Entretanto, não é apenas a soma de forças da direita que ameaça a Frente Ampla. O resultado das eleições no parlamento evidencia um processo de esgotamento das esperanças de uma camada dos trabalhadores que viram um governo que não consegue lidar com problemas como desemprego, violência etc. Os mais jovens, que hoje estão votando, nasceram e viveram todo o início de sua vida consciente sob o governo da Frente Ampla, que está pagando o preço por governar para o capital.
Lacalle Pou, durante a campanha eleitoral, buscou se diferenciar de Macri e de Piñeira, rejeitando inclusive o apoio de Bolsonaro recentemente, ao mesmo tempo em que a Frente Ampla acenou à direita, na tentativa desesperada de ganhar as classes médias. Agora estão pagando o preço.

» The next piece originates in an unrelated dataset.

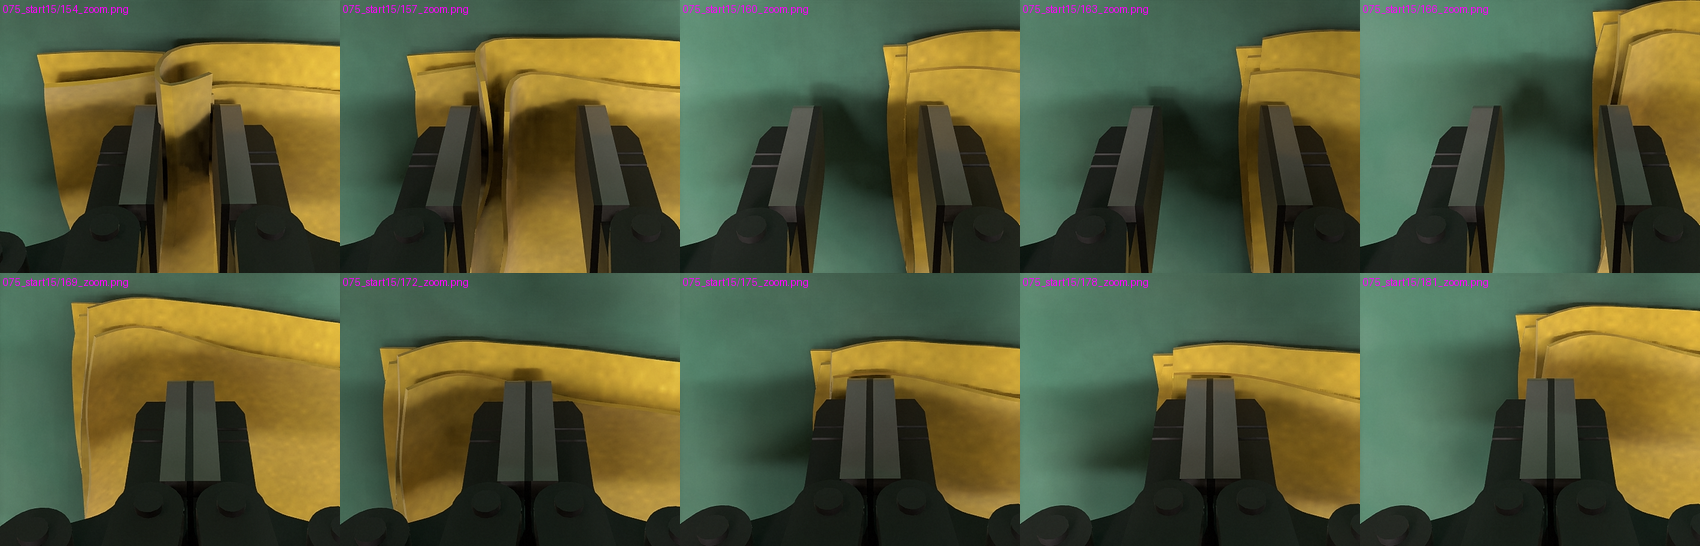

A questão essencial é que o Uruguai, por mais que se faça a propaganda de seu PIB ou de que é um dos países mais democráticos da América do Sul, é um país atrasado, dominado economicamente e sente os mesmos sintomas da crise mundial. Não está dado que o Partido Nacional sairá vitorioso nesse processo eleitoral, mas as massas estão dando os sinais de que não estão mais aceitando viver ameaçadas pelo crime ou pelo desemprego e buscam uma saída. Analisaremos os resultados do segundo turno no próximo número do Jornal.